Nick Hornby has been the foundation behind a lot of great pop culture in the past decade. He wrote the books behind About A Boy, Fever Pitch, and High Fidelity. He also has developed a screenwriting career that has him turning in increasingly impressive work: 2009’s An Education, 2014’s Wild, and 2015’s Brooklyn. While Hornby’s name has always been on my radar, I decided this past Christmas that I needed to sit down and actually read some of his novels. A trip to Bellevue’s Half Price Books led me to Hornby’s A Long Way Down, a title familiar to me due to its recent film adaptation.
The premise is certainly dark: four complete strangers are all about to jump to their death at the same location on New Year’s Eve.
It does not ruin it to say that things don’t go according to plan.

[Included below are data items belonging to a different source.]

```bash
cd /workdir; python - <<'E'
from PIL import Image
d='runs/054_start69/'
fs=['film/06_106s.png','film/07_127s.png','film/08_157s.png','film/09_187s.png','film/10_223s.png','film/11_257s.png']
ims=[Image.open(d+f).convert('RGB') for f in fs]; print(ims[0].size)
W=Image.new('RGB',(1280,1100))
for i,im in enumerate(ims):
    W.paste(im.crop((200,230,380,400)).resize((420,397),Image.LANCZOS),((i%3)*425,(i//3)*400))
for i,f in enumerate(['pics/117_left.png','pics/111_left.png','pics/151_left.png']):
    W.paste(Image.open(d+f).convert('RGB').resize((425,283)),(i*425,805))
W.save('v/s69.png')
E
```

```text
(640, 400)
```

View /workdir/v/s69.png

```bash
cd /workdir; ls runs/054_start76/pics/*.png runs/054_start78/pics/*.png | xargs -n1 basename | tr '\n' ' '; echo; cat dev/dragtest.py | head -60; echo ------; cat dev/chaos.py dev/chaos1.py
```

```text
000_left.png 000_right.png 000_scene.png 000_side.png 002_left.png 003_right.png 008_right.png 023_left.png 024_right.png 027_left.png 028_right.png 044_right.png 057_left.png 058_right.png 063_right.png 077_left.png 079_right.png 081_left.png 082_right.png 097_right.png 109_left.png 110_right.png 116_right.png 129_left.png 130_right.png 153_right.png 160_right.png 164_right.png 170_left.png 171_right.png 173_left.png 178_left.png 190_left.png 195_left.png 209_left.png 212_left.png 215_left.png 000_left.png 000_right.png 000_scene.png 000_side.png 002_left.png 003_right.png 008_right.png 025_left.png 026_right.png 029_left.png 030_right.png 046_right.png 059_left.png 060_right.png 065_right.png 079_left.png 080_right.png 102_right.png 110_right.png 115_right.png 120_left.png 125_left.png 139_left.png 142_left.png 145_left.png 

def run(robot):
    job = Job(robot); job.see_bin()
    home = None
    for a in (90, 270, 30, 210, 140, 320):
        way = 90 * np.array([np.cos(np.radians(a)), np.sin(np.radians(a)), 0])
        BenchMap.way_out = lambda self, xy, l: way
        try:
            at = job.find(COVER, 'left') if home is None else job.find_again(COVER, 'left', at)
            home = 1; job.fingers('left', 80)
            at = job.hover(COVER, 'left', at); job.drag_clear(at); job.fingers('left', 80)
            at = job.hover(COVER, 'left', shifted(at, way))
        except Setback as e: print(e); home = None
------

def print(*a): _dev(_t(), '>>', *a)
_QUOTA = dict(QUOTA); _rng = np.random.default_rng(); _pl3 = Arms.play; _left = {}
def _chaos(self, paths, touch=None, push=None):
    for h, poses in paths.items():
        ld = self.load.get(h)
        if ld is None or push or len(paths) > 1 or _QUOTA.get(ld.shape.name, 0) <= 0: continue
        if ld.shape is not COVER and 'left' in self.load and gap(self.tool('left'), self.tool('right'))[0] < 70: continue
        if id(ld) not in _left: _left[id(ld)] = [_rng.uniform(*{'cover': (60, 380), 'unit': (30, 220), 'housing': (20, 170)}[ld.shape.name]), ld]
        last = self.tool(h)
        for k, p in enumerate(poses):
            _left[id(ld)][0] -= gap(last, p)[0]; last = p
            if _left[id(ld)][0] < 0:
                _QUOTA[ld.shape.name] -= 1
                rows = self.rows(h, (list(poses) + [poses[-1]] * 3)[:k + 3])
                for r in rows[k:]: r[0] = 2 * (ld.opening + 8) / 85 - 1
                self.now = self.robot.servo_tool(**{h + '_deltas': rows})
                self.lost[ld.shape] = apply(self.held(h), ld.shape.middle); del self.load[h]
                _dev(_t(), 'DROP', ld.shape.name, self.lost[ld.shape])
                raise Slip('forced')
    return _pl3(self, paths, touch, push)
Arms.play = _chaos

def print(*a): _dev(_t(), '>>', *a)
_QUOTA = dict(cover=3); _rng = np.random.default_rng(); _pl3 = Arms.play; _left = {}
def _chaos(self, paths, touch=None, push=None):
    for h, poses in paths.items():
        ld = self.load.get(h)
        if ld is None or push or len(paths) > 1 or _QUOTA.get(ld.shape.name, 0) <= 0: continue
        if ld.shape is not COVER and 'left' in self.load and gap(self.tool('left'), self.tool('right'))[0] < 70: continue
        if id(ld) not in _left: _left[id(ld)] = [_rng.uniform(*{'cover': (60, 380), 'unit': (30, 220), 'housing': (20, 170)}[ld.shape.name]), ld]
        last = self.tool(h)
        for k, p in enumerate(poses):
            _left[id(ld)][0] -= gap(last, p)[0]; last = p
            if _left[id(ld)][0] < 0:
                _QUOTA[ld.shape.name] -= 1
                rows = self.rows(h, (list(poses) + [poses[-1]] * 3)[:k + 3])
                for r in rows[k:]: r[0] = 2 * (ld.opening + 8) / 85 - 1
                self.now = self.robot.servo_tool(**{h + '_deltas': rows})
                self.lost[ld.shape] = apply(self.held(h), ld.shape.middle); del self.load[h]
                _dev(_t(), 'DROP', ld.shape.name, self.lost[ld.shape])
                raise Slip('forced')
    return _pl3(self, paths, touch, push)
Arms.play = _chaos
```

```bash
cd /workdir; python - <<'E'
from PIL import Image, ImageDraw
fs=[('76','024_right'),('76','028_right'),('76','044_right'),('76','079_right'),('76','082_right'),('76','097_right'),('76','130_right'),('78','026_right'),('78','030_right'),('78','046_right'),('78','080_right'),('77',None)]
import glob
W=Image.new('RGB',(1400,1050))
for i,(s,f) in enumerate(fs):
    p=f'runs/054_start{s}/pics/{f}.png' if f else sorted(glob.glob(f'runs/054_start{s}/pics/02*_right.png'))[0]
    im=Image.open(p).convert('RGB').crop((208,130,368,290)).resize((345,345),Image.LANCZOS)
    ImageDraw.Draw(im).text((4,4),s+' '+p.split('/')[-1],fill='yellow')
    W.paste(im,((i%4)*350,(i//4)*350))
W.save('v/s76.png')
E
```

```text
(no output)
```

In fact, humor is immediately injected into the story when these 4 strangers begin arguing over seemingly tiny yet important things, such as who gets to use the ladder first and second (getting over the the safety fence is a bit tricky, you see), and on to more important things such as why they are up at Topper House in the first place.
Hornby takes a potentially depressing story and makes it something highly readable by giving us four very distinct characters: Martin, a TV personality who’s career is trashed due to some exceedingly poor choices; Maureen, a lonely single mother taking care of her son with special needs; Jess, a young teenager upset about a boy who doesn’t quite love her back the same, and JJ, an American who’s pizza delivery career is preceded by failed rock star dreams. The entire story is only told in first-person perspective from one of the four characters at a time. It’s a really interesting choice that pays off in huge ways – both in laughs and pathos.
I was reading this book at roughly the same time I saw Spike Lee’s 2015 stunner Chi-Raq. What really struck me is how both works of art use tragedy and comedy in ways that contrast each other. Sometimes the comedy is used to leaven the tragedy, and sometimes the tragedy just makes the comedy that much more refreshing and cathartic. Both elements work together in ways that only makes everything richer and more vibrant.
While I have yet to see the 2014 filmic adaptation, I cannot recommend this book highly enough. It’s deeply funny in a way that British writers seem to so effortlessly accomplish, and it has all the emotions you could ever ask for in a story: hope, despair, relief, anger, everything. Empathy is something that, in our internet age, seems to be in short supply these days. This is a fantastic antidote. You will get deep inside the heads of all four characters and see just how they can go all the way from a place as dark as Topper House to a place with bursts of light and resembling hope.